Goldman Sachs spokesman Lucas von Praag denied that the company has any intention of shedding its bank holding company status, assumed in the aftermath of the market tsunami that followed the collapse of Lehman Brothers and American International Group Inc in September.
Both Goldman and Morgan Stanley accepted commercial bank status, and the increased regulation that entailed, after seeing their shares spiral lower amid concern about their viability and in return for access to Fed lending facilities.
The move eased investor fears but effectively killed off both firms' investment banking model, decades in the works. The Fed became their primary regulator, replacing the U.S. Securities and Exchange Commission.
REGULATORY YOKE
Both faced significantly tighter regulations and much closer supervision by bank examiners from several government agencies.
While Morgan Stanley has moved closer to becoming a traditional bank through moves like a joint venture with Citigroup's Smith Barney wealth management unit, Goldman has mostly stayed an investment bank in all but name.
That's why it could be tempting for it to embrace that strategy and throw off the regulatory yoke, especially after the announcement earlier this week that it is among 10 major banks allowed to repay its loans from the Treasury's Troubled Asset Relief Program, known as TARP.
"They are repaying TARP -- that's one hook out of them," Front said. "If they are trying to end the bank holding company adventure, that's another."
With the worst of the financial crisis seemingly over, the benefits of being a bank holding company are outweighed by the restrictions and conditions, said Tom Sowanick, the chief investment officer of Princeton, New Jersey-based Clearbrook Financial LLC.
Since Goldman became a commercial bank, industry watchers have said the change would expose the firm to stringent capital requirements, dampening its ability to use borrowed money to boost profits for its lucrative proprietary trading business.
In other words, the huge profits to which Goldman had grown accustomed could be a thing of the past.
"Goldman will try to give up its bank license in order to gain leverage in trading activity," said Sowanick, whose firm has US$22 billion in assets. Sowanick's firm does own financial stocks, including Goldman.
There is little recent precedent for banks changing their charter from banking holding company, although giant mortgage lender Countrywide Financial Corp made such a move in March 2007, when it changed its charter from a bank holding company to a federal thrift.
'FRONTAL ASSAULT'
Within a year, Countrywide, which was eventually taken over by Bank of America Corp, crumbled under the weight of bad loans amid the mortgage and home lending crisis. Goldman's is a very different business and would not end up under the same regulator as Countrywide.

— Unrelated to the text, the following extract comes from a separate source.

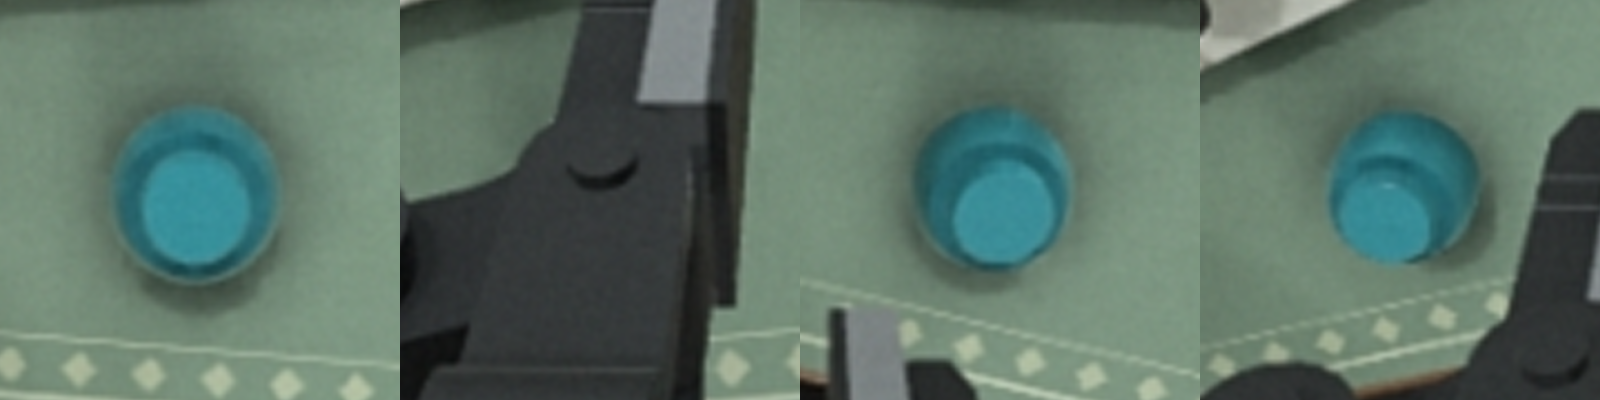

Goldman and Morgan Stanley received expedited approval to become bank holding companies as some of their longtime competitors, particularly Lehman Brothers, collapsed or disappeared.
In testimony before Congress, Lehman head Richard Fuld said his firm would have been helped if it had been allowed to become a bank holding company.
Goldman and Morgan Stanley's move to Fed regulation told investors they were safe, said Lawrence White, a professor at New York University's Stern School of Business.
"In the more calm environment of today as compared with last September, presumably they have less need to reassure the markets that they are in a safe environment," White said.
Still, White doesn't expect such a brash move as dropping a commercial bank charter now.
"It would be such a high-profile and probably adverse public event that I'm not sure Goldman or Morgan Stanley wants to do it as a direct frontal assault," White said.
White instead envisions a scenario in which one of the two spins off its investment banking unit, "which reconstitutes itself as the old investment bank with higher levels of risk and less oversight."